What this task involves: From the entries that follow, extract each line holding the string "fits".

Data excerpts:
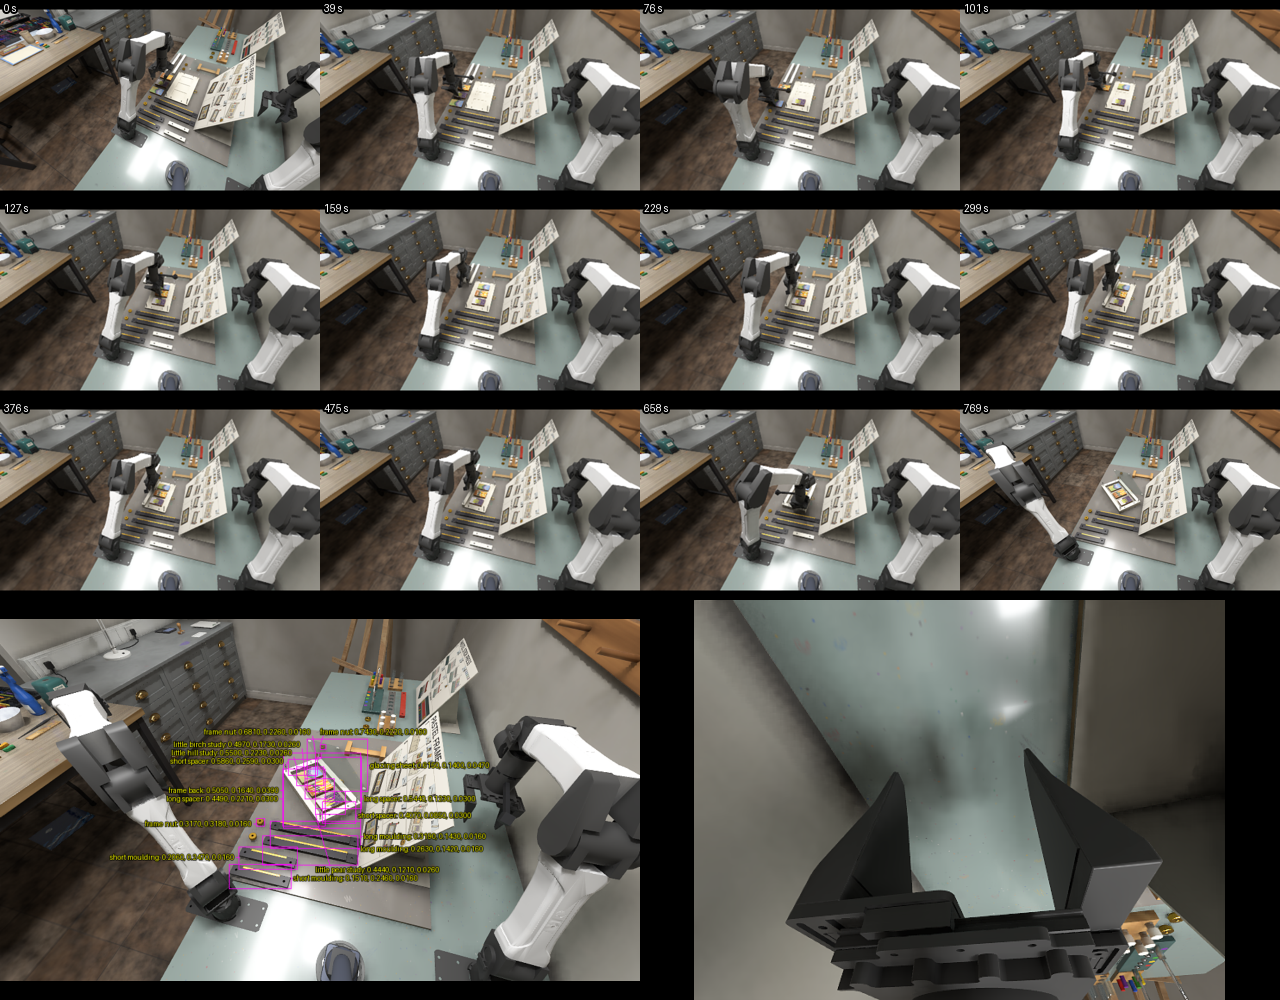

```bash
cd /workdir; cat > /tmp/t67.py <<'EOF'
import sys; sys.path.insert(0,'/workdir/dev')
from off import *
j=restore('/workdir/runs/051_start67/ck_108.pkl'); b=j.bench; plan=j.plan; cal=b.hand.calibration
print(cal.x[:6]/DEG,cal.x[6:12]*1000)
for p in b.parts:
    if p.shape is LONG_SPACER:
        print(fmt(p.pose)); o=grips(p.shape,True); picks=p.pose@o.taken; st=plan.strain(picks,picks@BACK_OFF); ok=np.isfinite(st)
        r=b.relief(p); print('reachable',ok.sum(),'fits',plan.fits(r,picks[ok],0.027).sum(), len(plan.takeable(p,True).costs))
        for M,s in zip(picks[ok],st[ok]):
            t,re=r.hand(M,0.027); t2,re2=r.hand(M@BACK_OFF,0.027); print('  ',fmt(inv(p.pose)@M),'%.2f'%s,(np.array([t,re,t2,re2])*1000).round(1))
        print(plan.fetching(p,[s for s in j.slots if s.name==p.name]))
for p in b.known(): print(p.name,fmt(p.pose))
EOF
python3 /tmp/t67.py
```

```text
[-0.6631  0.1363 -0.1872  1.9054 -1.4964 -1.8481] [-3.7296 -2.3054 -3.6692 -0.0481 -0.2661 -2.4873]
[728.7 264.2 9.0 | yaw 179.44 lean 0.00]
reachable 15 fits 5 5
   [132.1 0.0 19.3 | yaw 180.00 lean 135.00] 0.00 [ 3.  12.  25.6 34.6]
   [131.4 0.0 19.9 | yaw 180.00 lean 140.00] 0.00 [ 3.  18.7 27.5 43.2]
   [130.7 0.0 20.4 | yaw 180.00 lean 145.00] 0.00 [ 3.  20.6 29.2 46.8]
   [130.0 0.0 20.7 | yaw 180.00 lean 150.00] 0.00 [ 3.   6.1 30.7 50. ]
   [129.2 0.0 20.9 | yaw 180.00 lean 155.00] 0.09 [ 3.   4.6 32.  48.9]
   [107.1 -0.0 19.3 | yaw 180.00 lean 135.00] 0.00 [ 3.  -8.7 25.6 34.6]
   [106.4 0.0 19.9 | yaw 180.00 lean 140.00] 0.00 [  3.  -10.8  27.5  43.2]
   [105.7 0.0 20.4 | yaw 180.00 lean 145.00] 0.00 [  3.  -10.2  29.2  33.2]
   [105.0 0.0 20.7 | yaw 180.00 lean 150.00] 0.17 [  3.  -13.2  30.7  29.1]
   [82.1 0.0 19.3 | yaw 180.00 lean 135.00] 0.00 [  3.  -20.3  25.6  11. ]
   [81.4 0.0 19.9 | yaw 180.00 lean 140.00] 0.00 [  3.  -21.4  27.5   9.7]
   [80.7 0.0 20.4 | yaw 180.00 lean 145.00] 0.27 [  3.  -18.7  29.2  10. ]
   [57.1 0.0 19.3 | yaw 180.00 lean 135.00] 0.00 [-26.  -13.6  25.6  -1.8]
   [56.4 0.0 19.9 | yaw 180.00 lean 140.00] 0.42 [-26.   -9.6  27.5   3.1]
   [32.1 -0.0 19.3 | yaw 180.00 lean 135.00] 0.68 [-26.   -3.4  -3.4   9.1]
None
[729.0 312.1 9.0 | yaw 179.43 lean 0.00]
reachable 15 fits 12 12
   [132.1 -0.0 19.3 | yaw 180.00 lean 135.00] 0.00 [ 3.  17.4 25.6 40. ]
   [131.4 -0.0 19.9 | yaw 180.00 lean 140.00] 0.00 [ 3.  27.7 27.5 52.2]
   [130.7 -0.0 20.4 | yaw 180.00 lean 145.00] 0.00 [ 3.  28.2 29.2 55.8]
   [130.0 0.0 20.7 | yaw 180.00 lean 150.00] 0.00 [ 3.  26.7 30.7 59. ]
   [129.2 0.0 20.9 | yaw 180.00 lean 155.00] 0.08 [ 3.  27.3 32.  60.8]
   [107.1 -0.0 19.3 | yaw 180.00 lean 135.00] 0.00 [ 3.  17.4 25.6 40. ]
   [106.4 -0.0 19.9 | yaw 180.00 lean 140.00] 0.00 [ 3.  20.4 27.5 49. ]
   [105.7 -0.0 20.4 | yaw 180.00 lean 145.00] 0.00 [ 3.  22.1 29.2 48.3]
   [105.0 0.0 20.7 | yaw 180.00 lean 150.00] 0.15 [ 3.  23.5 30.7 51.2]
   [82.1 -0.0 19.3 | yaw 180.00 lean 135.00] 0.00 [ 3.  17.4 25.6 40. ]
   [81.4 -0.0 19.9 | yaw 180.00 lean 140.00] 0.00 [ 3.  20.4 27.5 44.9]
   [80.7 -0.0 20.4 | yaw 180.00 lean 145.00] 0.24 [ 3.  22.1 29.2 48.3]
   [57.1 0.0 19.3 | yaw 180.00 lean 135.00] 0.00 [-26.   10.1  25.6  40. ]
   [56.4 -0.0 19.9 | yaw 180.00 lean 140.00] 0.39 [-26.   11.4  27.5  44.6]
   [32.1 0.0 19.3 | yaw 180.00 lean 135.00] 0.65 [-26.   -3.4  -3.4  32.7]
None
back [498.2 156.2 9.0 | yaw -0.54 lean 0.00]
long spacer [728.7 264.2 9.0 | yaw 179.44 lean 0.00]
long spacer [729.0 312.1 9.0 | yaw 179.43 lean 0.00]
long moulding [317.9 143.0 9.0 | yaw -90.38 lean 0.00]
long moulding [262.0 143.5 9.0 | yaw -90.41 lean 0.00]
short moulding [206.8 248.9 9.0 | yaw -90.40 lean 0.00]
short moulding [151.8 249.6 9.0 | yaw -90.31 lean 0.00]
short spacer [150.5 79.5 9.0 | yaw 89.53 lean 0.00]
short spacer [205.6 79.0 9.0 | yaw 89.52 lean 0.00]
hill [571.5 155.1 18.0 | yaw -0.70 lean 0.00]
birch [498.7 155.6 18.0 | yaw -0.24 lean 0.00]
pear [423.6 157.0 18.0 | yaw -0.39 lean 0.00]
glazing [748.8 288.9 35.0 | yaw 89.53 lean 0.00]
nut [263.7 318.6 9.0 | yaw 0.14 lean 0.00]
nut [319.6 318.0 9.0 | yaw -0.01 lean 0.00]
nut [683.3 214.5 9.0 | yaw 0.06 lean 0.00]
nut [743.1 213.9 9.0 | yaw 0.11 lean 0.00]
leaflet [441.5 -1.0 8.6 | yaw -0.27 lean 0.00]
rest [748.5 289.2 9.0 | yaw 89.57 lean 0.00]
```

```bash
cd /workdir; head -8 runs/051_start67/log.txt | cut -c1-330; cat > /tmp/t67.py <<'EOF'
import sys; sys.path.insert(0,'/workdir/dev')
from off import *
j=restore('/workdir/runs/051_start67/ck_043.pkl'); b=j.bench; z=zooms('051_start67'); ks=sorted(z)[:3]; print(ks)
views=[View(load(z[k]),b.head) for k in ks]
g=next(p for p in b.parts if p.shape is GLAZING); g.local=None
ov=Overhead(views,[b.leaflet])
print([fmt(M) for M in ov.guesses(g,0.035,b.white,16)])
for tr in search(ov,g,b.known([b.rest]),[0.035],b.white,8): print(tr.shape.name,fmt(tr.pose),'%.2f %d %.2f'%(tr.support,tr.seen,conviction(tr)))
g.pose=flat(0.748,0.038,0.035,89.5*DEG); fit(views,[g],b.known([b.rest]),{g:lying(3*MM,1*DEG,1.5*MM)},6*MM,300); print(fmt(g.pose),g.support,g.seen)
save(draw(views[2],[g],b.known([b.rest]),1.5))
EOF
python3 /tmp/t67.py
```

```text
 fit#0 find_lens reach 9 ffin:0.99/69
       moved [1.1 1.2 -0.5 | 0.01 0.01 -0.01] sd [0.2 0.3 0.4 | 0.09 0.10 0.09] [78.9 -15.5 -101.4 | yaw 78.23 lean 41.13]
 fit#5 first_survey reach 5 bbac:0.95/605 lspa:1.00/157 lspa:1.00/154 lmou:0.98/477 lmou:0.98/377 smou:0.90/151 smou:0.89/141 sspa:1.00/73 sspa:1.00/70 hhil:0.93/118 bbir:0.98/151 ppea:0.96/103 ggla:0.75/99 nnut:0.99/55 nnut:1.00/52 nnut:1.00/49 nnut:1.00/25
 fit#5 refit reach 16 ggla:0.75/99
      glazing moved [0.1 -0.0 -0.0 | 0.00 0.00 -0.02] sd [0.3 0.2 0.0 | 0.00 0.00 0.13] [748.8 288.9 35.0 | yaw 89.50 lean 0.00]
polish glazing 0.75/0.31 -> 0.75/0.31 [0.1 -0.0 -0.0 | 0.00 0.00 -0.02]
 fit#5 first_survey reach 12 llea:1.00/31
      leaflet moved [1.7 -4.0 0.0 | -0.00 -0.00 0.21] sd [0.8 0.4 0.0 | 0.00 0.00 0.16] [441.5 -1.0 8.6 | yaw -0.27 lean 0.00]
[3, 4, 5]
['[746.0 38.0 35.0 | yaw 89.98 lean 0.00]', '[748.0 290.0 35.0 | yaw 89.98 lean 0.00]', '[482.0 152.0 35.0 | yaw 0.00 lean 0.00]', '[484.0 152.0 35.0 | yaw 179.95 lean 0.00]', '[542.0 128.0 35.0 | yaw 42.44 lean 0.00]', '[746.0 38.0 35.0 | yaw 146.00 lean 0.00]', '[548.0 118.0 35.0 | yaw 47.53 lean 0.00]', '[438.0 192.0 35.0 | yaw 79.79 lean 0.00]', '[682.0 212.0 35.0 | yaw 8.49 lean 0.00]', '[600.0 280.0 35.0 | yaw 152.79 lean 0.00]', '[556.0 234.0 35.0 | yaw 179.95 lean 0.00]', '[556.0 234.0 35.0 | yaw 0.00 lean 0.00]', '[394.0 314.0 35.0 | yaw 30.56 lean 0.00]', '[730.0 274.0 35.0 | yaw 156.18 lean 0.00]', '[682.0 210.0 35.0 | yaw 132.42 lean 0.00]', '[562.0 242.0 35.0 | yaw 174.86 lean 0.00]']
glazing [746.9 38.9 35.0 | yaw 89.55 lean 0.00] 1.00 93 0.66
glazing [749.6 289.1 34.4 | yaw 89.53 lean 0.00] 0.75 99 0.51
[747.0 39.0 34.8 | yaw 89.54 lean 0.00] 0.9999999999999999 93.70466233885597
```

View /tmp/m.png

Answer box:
        r=b.relief(p); print('reachable',ok.sum(),'fits',plan.fits(r,picks[ok],0.027).sum(), len(plan.takeable(p,True).costs))
reachable 15 fits 5 5
reachable 15 fits 12 12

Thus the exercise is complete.